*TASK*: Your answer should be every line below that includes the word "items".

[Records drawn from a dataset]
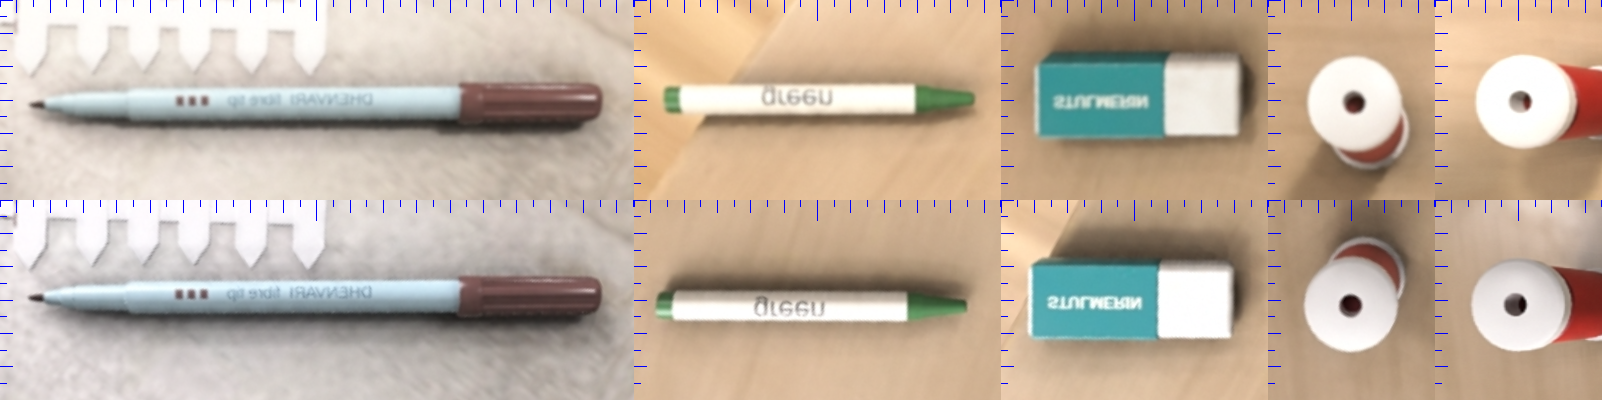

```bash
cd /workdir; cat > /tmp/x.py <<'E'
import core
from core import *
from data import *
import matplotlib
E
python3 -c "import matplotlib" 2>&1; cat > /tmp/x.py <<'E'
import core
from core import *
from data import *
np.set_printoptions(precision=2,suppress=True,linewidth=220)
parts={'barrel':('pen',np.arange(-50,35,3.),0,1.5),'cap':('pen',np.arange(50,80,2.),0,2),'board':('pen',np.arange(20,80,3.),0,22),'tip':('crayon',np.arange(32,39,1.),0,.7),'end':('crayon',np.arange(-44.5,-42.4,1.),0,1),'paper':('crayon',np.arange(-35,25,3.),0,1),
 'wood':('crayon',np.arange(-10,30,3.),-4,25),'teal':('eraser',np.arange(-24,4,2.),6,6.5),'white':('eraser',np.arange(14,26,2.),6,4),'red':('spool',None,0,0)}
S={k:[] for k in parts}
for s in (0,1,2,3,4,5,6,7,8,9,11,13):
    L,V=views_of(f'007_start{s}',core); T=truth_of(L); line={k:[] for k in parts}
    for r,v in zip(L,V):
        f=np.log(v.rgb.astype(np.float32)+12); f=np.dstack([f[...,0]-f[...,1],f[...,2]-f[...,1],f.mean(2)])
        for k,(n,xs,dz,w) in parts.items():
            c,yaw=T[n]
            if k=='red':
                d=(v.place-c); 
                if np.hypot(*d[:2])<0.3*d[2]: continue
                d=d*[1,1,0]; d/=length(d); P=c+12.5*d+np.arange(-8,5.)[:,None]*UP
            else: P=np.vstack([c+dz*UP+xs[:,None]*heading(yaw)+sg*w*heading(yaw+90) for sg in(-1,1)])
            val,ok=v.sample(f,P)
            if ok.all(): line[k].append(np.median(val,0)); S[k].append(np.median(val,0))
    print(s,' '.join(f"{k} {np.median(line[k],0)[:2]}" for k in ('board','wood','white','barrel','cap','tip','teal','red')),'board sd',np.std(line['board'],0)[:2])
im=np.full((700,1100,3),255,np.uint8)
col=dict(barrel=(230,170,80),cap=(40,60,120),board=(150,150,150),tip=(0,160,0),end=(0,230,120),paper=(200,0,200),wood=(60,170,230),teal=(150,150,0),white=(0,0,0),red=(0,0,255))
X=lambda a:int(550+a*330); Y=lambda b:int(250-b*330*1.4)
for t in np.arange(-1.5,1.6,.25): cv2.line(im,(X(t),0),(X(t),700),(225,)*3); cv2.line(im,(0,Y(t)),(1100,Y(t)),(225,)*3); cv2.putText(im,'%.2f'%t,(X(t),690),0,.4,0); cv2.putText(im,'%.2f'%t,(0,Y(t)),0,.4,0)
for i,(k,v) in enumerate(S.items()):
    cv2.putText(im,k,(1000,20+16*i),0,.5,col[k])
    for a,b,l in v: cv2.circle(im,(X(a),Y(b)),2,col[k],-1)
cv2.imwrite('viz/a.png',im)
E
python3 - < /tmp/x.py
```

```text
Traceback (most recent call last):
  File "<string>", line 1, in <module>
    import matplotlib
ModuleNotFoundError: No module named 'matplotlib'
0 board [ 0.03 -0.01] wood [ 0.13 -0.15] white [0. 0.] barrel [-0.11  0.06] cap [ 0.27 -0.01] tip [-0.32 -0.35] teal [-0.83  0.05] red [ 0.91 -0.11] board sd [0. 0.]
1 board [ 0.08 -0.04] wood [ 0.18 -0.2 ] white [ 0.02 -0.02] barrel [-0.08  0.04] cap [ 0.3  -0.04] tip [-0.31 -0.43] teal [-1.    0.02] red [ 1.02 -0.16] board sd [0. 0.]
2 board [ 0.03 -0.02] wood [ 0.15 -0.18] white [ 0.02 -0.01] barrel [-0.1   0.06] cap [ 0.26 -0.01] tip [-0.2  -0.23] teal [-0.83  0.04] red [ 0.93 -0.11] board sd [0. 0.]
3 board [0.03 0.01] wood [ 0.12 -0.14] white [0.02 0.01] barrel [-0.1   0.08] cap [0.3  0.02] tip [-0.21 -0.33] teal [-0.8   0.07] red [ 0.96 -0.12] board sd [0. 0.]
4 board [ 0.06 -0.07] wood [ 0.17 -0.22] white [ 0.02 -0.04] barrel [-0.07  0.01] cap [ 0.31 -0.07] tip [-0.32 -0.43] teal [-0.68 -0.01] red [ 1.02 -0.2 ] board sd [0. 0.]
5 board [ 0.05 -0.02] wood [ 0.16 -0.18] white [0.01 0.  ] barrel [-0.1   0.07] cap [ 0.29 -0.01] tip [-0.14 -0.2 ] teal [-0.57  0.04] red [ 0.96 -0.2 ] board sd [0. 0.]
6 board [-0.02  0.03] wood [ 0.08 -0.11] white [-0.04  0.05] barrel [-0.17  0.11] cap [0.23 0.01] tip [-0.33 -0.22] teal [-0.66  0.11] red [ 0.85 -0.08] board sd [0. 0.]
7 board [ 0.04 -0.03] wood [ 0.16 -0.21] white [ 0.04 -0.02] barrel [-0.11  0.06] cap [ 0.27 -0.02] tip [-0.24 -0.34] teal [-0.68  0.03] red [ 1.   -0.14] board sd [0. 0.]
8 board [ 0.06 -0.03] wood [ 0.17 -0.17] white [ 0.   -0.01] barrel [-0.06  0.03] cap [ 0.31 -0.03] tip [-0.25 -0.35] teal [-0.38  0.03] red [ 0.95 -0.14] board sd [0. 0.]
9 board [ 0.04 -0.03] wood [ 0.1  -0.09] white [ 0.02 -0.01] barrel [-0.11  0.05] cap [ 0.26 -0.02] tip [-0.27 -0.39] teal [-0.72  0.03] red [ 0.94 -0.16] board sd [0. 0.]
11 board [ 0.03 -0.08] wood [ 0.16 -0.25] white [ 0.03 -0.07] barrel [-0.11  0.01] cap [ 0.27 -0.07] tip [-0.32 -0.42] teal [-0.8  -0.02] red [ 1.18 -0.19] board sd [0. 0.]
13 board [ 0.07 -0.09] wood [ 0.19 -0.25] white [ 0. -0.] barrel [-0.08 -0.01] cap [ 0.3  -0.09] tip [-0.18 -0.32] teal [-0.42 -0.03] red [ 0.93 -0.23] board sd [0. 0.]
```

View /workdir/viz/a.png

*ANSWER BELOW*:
        for k,(n,xs,dz,w) in parts.items():
for i,(k,v) in enumerate(S.items()):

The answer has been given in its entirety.